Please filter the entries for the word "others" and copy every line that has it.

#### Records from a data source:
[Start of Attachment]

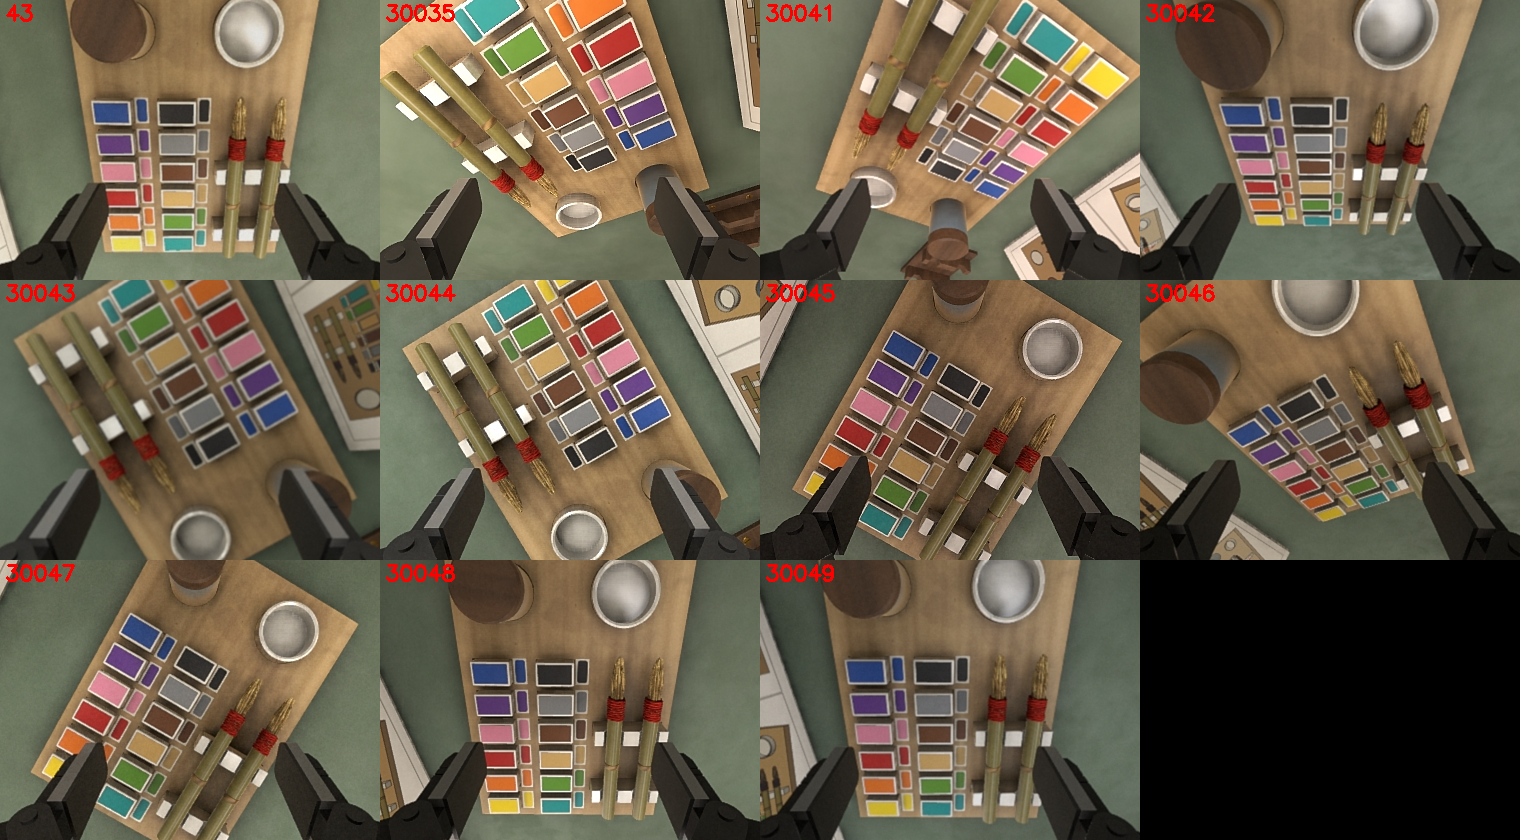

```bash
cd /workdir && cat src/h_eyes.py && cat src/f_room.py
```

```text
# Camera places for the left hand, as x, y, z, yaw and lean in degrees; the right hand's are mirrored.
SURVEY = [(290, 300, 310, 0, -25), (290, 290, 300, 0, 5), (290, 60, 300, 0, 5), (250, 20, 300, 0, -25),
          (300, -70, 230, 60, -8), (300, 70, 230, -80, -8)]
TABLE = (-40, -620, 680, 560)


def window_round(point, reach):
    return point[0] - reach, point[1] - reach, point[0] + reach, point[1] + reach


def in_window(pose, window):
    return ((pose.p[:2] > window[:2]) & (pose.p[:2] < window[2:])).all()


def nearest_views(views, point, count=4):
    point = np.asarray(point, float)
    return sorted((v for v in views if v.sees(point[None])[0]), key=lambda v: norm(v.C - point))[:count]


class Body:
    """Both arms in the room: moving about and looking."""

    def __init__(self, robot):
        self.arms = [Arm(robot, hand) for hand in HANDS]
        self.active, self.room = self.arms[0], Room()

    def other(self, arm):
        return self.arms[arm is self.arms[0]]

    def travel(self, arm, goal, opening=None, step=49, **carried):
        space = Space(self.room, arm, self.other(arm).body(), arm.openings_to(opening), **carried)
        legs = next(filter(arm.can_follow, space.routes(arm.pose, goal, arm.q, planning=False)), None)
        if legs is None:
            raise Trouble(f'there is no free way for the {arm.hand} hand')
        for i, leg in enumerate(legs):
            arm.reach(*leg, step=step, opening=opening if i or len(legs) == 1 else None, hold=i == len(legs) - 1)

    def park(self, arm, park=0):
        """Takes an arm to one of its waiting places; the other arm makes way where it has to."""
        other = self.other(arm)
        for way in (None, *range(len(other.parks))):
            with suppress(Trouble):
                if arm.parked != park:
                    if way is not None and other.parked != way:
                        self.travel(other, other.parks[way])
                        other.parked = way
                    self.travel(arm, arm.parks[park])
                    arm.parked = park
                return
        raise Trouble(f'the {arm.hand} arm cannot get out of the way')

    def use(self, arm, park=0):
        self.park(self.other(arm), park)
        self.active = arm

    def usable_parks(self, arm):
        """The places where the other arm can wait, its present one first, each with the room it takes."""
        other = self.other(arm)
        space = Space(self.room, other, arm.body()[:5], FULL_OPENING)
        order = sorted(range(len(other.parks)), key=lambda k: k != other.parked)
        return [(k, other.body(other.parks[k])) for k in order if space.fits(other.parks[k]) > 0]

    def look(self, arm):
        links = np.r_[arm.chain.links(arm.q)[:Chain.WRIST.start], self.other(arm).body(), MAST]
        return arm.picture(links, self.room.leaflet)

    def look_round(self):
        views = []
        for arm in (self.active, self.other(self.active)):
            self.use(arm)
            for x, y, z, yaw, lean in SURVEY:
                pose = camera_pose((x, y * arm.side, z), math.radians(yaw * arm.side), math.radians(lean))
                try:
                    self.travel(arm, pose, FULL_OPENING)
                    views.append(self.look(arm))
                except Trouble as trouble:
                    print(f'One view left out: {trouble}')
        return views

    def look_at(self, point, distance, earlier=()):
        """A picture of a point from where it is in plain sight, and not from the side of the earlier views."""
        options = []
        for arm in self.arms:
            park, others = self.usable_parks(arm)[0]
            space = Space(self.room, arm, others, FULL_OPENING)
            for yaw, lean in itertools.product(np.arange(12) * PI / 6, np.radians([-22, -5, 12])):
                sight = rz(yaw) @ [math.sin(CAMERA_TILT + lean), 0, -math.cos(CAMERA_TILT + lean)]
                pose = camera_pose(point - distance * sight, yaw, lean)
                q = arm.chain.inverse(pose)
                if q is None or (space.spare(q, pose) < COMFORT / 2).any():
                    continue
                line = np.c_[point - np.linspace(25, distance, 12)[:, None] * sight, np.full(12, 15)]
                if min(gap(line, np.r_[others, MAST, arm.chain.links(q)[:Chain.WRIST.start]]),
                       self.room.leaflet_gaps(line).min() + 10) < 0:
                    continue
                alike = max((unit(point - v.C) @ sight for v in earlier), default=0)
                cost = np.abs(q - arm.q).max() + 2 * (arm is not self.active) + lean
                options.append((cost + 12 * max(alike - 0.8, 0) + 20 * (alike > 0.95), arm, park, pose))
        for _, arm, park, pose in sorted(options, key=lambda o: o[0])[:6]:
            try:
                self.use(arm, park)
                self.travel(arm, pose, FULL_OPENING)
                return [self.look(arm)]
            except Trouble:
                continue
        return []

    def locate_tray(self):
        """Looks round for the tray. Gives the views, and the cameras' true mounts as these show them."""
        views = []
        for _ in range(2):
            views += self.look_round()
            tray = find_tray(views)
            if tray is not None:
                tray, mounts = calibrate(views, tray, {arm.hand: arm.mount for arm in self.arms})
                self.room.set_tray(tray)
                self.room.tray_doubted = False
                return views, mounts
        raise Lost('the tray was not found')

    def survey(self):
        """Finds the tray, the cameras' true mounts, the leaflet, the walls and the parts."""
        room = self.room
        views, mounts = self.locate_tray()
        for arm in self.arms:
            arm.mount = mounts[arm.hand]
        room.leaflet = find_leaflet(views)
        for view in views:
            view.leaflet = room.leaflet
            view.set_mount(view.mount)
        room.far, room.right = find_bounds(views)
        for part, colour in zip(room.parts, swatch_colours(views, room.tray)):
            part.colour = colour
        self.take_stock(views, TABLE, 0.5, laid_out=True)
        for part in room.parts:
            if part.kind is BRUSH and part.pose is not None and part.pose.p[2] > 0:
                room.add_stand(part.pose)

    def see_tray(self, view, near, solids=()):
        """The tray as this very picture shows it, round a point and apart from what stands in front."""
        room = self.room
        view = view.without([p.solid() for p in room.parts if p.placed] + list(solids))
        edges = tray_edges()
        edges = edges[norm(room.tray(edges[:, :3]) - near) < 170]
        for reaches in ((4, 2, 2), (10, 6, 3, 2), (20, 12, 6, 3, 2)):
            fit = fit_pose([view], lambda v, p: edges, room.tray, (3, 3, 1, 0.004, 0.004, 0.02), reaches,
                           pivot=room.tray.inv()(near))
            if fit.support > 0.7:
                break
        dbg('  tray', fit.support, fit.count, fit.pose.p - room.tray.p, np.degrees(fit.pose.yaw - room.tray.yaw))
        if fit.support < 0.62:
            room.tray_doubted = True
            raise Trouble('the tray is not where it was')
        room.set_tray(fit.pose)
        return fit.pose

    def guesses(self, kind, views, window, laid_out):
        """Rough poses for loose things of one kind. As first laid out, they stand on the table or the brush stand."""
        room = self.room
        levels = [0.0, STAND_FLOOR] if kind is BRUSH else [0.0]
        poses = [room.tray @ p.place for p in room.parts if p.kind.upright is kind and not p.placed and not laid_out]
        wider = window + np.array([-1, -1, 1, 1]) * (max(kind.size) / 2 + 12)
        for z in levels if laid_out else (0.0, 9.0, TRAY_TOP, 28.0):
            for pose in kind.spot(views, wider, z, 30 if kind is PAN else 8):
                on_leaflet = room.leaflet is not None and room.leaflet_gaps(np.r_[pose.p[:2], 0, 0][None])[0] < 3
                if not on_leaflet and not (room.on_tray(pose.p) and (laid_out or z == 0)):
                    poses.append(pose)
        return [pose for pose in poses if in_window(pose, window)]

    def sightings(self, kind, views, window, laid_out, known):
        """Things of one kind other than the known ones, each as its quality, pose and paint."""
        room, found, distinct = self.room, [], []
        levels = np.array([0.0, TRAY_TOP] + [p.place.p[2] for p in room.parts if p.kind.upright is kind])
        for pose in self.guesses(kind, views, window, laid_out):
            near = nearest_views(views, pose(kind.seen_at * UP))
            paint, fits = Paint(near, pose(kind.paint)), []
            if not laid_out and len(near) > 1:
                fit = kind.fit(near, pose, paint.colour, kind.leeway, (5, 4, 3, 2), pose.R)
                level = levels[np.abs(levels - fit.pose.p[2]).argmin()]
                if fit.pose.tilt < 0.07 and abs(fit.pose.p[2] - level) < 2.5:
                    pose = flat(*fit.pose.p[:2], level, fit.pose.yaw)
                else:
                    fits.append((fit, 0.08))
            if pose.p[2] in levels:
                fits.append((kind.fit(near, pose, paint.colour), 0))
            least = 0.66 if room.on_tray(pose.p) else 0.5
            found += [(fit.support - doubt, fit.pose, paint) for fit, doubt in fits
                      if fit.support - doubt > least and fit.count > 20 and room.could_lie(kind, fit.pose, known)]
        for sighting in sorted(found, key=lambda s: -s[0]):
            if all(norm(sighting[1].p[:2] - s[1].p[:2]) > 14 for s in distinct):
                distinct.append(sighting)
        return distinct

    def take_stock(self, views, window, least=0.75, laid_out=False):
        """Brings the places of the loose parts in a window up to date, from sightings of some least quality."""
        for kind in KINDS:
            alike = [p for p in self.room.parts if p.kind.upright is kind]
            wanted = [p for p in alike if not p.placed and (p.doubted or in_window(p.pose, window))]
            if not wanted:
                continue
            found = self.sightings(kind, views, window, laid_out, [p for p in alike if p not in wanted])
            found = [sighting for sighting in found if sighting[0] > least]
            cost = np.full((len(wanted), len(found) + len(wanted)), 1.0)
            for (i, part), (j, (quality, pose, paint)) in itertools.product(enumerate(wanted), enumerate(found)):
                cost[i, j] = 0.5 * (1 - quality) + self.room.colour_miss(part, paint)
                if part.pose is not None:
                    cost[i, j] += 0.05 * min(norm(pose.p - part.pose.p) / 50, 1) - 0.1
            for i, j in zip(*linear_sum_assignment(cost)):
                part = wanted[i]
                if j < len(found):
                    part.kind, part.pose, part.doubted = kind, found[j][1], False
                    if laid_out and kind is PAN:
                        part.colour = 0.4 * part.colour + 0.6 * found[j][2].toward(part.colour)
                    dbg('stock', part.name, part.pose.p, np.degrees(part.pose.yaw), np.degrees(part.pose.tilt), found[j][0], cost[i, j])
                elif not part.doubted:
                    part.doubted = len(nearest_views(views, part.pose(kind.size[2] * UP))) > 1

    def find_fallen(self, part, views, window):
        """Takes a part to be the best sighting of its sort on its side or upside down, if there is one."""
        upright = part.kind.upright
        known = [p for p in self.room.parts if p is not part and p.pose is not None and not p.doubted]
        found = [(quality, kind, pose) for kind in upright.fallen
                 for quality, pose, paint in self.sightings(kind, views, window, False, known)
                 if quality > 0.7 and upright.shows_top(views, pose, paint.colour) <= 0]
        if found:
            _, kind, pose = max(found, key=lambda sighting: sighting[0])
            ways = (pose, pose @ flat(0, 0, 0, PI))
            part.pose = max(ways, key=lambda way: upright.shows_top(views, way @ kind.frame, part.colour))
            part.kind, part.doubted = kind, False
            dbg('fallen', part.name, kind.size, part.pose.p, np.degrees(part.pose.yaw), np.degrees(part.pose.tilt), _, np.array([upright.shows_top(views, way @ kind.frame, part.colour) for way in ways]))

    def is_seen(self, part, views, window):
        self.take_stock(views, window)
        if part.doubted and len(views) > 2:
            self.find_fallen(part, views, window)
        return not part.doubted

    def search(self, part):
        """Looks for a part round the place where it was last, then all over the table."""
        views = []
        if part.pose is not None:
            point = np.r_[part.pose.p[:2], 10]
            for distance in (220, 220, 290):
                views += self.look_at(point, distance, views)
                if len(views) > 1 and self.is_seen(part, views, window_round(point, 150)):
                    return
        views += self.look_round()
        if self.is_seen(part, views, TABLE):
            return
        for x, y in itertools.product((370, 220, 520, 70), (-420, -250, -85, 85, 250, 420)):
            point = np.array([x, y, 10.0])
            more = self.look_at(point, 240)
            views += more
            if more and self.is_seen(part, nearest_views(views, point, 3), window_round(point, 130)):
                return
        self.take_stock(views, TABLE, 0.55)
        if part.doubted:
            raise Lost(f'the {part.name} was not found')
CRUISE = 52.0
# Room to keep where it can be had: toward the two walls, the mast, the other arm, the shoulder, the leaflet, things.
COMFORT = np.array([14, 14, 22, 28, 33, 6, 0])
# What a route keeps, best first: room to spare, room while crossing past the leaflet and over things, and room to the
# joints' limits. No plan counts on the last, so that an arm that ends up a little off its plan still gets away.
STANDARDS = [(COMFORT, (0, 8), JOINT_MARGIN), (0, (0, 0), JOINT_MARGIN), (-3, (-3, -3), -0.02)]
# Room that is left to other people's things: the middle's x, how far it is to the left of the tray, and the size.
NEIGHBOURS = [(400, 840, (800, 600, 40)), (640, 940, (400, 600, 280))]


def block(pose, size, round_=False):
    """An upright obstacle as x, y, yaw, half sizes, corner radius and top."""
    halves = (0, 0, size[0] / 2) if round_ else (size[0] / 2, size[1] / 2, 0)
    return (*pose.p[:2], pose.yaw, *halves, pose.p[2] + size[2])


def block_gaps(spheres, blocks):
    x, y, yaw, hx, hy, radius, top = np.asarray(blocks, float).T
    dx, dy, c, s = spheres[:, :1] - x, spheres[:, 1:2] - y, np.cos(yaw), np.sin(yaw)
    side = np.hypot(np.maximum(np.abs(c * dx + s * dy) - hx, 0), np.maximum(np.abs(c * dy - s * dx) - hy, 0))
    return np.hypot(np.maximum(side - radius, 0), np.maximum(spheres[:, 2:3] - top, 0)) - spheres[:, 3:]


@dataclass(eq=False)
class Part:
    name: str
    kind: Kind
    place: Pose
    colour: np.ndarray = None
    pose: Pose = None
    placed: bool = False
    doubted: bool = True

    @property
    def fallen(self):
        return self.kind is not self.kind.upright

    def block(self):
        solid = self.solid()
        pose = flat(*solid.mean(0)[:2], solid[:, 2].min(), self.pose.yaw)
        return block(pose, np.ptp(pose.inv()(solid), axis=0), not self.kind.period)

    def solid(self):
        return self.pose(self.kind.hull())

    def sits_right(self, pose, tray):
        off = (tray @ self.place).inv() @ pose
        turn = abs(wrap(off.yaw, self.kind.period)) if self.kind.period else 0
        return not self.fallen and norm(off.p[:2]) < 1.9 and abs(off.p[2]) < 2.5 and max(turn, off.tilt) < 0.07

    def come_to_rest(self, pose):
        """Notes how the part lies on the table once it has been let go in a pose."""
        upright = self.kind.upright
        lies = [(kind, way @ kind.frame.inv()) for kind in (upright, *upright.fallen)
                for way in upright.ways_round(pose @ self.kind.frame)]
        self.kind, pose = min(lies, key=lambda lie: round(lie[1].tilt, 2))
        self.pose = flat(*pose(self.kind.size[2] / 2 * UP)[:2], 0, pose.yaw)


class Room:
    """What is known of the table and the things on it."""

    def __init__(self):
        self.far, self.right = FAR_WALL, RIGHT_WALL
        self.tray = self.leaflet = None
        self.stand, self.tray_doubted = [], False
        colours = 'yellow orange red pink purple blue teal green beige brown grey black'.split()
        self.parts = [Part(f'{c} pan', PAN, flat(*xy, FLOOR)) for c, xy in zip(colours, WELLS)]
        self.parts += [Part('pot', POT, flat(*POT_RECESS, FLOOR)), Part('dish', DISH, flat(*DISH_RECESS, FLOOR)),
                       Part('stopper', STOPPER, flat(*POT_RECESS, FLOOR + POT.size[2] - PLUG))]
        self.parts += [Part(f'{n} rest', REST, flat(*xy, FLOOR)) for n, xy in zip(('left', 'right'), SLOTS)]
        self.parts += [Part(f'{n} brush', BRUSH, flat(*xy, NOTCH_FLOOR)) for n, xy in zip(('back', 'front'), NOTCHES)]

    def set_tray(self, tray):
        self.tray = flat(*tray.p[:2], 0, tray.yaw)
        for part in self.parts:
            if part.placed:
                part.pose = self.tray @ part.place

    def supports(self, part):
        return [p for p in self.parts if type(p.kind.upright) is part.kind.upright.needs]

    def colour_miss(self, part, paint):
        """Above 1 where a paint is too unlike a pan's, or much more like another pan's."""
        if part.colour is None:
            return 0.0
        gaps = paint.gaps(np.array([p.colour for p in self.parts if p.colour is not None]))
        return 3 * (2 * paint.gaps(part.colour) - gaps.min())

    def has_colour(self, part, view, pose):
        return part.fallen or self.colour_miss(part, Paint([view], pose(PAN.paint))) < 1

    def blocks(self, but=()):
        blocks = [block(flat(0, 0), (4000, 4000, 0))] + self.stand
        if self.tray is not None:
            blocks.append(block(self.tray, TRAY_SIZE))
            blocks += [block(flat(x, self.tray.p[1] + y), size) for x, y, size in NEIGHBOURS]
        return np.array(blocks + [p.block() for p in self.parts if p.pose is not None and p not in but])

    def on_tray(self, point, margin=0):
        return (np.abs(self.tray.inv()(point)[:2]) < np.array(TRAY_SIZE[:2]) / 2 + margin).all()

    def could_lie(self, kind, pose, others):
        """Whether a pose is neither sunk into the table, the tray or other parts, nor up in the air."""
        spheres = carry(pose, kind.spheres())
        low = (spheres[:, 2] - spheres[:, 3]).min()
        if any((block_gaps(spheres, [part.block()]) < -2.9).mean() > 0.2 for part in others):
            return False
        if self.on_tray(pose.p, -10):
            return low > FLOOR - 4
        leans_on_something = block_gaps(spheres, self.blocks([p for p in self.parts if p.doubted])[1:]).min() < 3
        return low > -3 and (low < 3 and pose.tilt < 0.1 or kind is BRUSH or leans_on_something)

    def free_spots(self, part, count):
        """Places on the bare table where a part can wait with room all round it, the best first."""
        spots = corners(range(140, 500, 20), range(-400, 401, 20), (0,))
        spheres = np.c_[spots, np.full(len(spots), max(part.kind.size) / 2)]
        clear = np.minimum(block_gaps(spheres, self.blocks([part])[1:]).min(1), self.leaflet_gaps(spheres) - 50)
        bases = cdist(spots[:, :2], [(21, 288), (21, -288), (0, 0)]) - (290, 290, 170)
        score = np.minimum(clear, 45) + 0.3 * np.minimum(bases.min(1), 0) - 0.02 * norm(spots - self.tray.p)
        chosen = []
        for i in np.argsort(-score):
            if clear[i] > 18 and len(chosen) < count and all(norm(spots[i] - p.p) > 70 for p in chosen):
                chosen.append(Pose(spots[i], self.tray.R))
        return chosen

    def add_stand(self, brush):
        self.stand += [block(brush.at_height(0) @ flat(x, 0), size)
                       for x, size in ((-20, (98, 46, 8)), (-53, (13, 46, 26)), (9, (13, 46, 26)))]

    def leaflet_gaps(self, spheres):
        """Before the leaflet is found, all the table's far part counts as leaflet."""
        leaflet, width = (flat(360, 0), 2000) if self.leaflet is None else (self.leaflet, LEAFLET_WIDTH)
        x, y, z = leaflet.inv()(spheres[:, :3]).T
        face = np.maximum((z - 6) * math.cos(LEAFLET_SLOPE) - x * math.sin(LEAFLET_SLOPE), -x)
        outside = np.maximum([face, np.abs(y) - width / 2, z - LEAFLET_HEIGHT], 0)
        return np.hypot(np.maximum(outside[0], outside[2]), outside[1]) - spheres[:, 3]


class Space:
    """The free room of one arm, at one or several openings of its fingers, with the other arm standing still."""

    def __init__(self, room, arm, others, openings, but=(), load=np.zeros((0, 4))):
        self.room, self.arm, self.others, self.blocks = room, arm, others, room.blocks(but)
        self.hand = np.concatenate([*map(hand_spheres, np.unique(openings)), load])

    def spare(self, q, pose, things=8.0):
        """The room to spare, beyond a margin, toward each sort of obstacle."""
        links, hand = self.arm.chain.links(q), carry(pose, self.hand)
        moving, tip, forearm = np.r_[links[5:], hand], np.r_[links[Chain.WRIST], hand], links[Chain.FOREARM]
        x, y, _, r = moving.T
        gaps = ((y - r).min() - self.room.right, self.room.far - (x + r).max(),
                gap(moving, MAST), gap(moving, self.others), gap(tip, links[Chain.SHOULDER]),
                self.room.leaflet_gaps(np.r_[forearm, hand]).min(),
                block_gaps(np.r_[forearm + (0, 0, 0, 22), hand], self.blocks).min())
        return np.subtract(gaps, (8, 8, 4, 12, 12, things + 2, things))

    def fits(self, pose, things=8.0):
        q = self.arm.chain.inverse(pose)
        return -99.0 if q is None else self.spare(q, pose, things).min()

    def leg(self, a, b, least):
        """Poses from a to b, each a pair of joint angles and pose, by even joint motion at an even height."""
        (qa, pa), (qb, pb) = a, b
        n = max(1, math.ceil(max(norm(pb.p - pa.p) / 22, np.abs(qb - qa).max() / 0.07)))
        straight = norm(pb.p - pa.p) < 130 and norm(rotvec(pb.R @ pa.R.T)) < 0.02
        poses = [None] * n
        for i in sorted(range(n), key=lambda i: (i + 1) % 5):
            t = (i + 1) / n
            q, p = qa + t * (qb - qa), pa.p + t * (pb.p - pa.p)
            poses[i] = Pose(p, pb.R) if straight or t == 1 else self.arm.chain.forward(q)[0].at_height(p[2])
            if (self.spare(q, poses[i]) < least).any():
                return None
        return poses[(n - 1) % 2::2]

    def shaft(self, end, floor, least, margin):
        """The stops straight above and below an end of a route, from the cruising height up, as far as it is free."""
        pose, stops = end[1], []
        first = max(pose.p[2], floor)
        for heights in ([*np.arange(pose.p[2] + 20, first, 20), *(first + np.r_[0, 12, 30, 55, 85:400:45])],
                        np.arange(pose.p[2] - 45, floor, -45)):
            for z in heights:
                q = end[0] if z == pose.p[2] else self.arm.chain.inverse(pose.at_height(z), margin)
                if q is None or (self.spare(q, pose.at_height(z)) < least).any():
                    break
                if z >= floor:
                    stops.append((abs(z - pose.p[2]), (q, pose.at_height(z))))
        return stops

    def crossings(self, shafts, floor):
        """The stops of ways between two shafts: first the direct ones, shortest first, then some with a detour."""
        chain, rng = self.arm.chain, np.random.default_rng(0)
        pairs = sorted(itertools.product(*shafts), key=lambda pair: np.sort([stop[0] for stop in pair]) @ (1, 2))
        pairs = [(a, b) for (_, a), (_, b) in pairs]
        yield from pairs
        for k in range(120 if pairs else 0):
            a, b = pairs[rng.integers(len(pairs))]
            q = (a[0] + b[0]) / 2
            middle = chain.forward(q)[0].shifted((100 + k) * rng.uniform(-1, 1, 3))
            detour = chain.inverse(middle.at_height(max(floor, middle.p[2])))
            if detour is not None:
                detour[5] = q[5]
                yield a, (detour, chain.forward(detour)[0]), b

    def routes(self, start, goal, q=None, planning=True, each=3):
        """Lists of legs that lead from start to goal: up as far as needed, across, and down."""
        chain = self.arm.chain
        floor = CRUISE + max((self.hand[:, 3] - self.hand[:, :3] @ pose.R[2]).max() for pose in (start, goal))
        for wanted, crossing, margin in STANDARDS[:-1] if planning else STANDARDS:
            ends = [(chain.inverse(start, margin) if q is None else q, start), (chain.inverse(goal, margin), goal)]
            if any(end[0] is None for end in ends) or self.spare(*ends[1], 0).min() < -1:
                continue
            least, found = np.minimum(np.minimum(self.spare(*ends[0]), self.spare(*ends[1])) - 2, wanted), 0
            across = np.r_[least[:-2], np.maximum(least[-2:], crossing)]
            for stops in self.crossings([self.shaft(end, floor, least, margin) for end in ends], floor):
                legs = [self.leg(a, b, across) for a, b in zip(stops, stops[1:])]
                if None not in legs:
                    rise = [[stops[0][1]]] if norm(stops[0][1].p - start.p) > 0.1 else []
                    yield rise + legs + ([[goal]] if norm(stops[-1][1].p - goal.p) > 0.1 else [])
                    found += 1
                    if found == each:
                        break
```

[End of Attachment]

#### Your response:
            park, others = self.usable_parks(arm)[0]
            space = Space(self.room, arm, others, FULL_OPENING)
                if min(gap(line, np.r_[others, MAST, arm.chain.links(q)[:Chain.WRIST.start]]),
    def could_lie(self, kind, pose, others):
        if any((block_gaps(spheres, [part.block()]) < -2.9).mean() > 0.2 for part in others):
    def __init__(self, room, arm, others, openings, but=(), load=np.zeros((0, 4))):
        self.room, self.arm, self.others, self.blocks = room, arm, others, room.blocks(but)
                gap(moving, MAST), gap(moving, self.others), gap(tip, links[Chain.SHOULDER]),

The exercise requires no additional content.